WELCOME TO
ARCHIVE CITY
Artist Bios
The memory collection agency Archive City explores how cultural memory becomes materialized in collections and archives.







ABOUT ARCHIVE CITY
As a memory collection agency, Archive City explores the ways in which cultural memory becomes materialized in collections and archives. We aim to develop an ongoing dialogue about memory work and community development with audiences, artists, and researchers in various locations, locally and internationally. We are interested in the process of memory work being performed in the present moment and we take special interest in privileging unexpected or non-traditional forms of remembrance. Lois Klassen, Cindy Mochizuki, and Jaimie Robson are interdisciplinary artists who have combined their experiences in community-based and media production projects to investigate local memory and its possible representations. We work collaboratively on all levels of production, both conceptual and technical elements. Our community-involved performance as an art and memory collection agency recalls earlier work of early Vancouver art collectives such as the N.E. Thing Company. And it follows the contemporary practices of artists such as Katherine Shozawa’s Memory Boxes.
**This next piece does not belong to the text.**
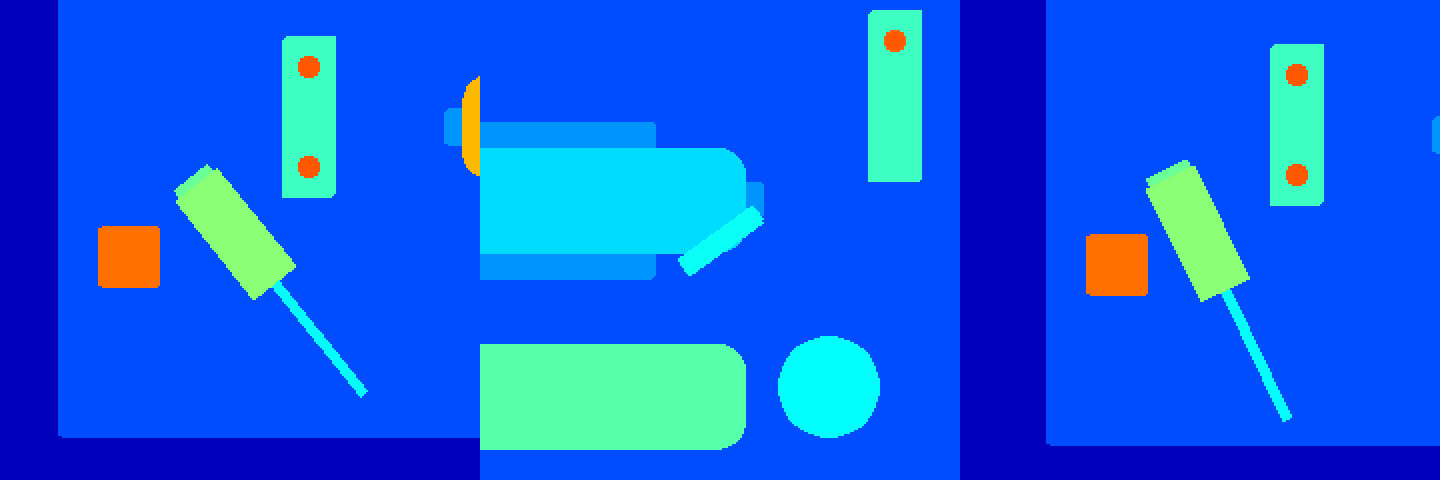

In her artworks and interventions, Lois Klassen considers the mechanisms of community development and representation. Since 2001, she has hosted Comforter Art-Action, an ongoing material response to human displacement that has involved over 200 individuals and groups from over 20 countries. Her project Time Keepers and Story Makers, which linked a First Nations school with a neighbouring rural Manitoba school, was awarded a Canada Council for the Arts Millennium Grant. Klassen has provided artist in residence programs for Artstarts (2007), Vancouver School Board (2004-6), and Artcity (Winnipeg, 2007). Her videos, installations and performances have recently been exhibited at CityScape (North Vancouver, 2008), VIVO Media Arts Centre (2006), The Western Front (2006), Transportale (Berlin, 2003), and aceartinc (Winnipeg, 1999). Her ad hoc publishing house, Light Factory Publications produces chapbooks and multiples. She will teach at the 2008 Summer Book Arts Intensive (ECI). Klassen currently serves as a Board Director for VIVO Media Arts Centre in Vancouver. In 2003 Lois completed a Post-graduate Certificate in Digital and Interactive Media in (ECIAD). She worked for almost 15 years, she worked as a community-based Occupational Therapist.
Cindy Mochizuki is an interdisciplinary artist interested in relationships between memory and history, and the construction of narratives that combine both the documentary and the imagined. She has been the Public Programs and Outreach Coordinator at VIVO Media Arts Centre (2006) and has curated a series of programs through the Powell Street Festival Society including Spatial Poetics (co-founded with Miko Hoffman, 2000). She was the coordinator of the Lost and Found (2007) web project that documents the work of three artists examining the disappearing histories of the Squamish Nation, Hogan’s Alley, and Japantown in Vancouver’s Downtown Eastside. She has served on many advisory boards for non-profit organizations and has directed two animated films at the National Film Board in Montreal, PQ. She has been a sessional instructor in the Asia-Canada Program at SFU and will be teaching a course in the Fall at ECU. She is currently the artist in residence at Theatre Replacement and is also coordinating a national human rights conference celebrating the 20th Anniversary of the Japanese Canadian Redress Settlement. She holds a MFA from the School For Contemporary Arts in Interdisciplinary Studies.
Jaimie Robson’s artistic practice extends beyond gallery environments into social/public spaces: inviting dialogue between contemporary culture-making, pedagogy, community involvement, and public art. As co-founder of the non-profit arts organization Media Undefined, Robson co-developed and produced Our Community Story, a living history project that involved youth and seniors in Vancouver’s Hastings Sunrise Neighbourhood. This project involved 14 youth and 35 seniors and 6 mentoring artists resulted in the public presentations of 9 multi-media works that animated the Hasting Street corridor. In 2007, she was selected to create a sculptural seating area for the grounds of Hastings Elementary School, and since then has recently been commissioned to co-create a public art seating area in Hastings Sunrise Neighbourhood (2008). Robson performs with Thrice Upon, a performance trio that creates site-responsive installation-theatre. She has performed at the Firehall Arts Centre (2006, 07) and Vancouver East Cultural Centre (2006). A graduate from ECIAD (2002), she has participated in artist in residence programs in Vancouver, Alberta, and Istanbul. She serves on the board of Kiwassa Neighbourhood House.